徐署則轉頭,埋怨陳善基道:“你瞧你,我就是忘了囑咐你一句,結果就鬧出這等動靜,不對,以你的性子,便是囑咐了,怕也沒用!”
陳善基哈哈一笑,就道:“還是你瞭解我,那又何必怪罪,倒是你說的話,是真還是假?”
徐署嘆了口氣,說道:“自然是真的,我還是有些消息渠道的,有些地方不如你,但有些地方,還是有門道的。”
“如此說來,那所謂大敗,甚至他郭集材行軍出城,被伏擊以至於差點全軍覆沒,都是事先準備好的?這人好狠的心啊!”想到那背後的種種可能,陳善基背後發涼。
“這個到還不至於,”徐署搖了搖頭,“以我之見,那郭集材在出城之前,還是不服氣的,最多隻是被聯繫上了,但新村妄念,以至於有了大敗,但是在此敗之後,此人定是被君侯折服,心悅誠服的爲君侯奔走,甚至甘冒奇險,孤身入城,在賊軍環繞中,與那個墨賀鬥智鬥勇,最後打開城門,方有如今這局面!”
說着說着,他便感慨着道:“這等手段,我當謹記,日後梳理,若有所成,便是君侯不認,我當以師以父待之、侍之!”

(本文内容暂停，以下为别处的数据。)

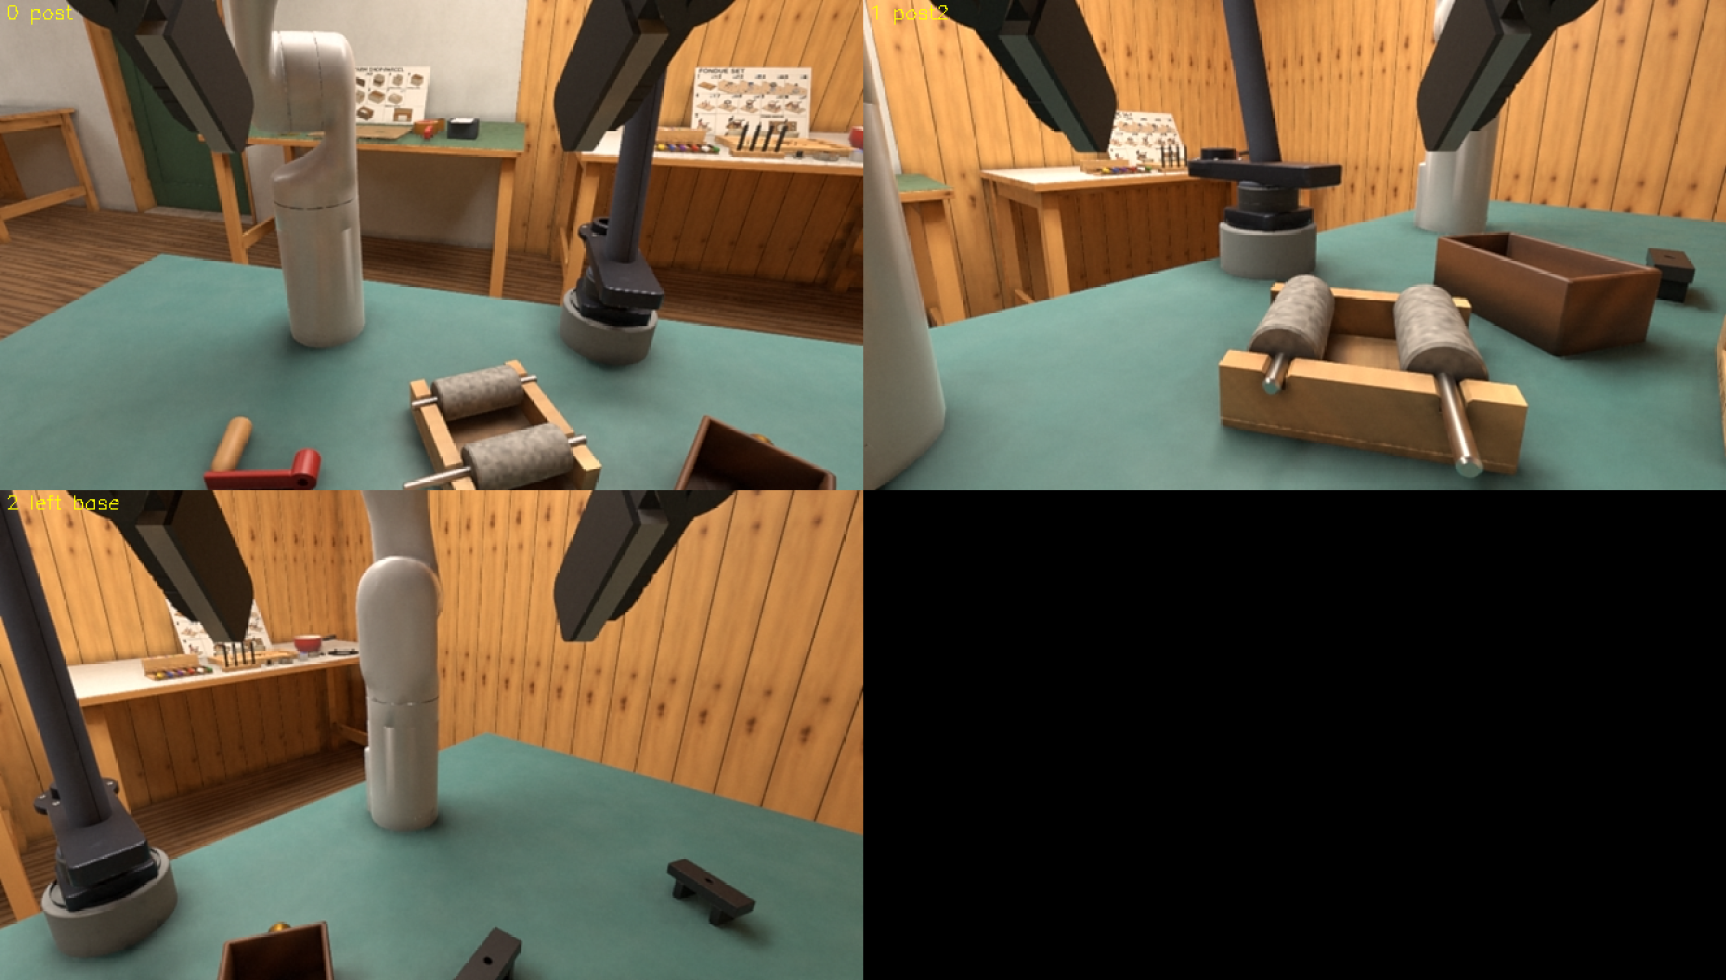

“原來如此,你這麼一說,我就想通了,”陳善基點點頭,而後又感慨道,“可惜啊,我們也是反正,他郭集材也是反正,但他這一反,就立下了大功勞,咱們還只是尋街的小卒子,唉,說到底,還是要立功啊,要是咱們找着找着,能找出一條大魚來,那就好了!”
“你就不要發夢了!”徐署搖搖頭,“若是一條小魚,靠着咱們在君侯面前露過臉,和幾位將軍也說過話的面子上,說不定還能分點功勞,但若是大魚,嘿嘿……”說到最後,他冷笑起來。
陳善基就皺眉道:“你看看你,我不過就是感慨一句,你還當真了……”
他話音未落,忽然有幾個去遠處巡查的兵卒,急跑回來,稟報說:“頭,前面發現了幾個形跡可疑之人,看模樣,可能是哪個在冊的人物!”
“在冊人物?”陳善基一聽,兩眼放光,“趕緊的帶路,快快追捕,至於是真是假,抓了再審問,也就知道了!”
邊上的徐署眉頭皺起,但沒有阻止。
於是很快,他們這一隊人就急匆匆的衝了過去,果然,很快就注意到了幾個身着尋常衣衫,但聚集在一起行動的男子。
看着他們的動作,徐署眉頭皺得更緊了,低語道:“這幾個人行動之間有章法,不好惹啊!”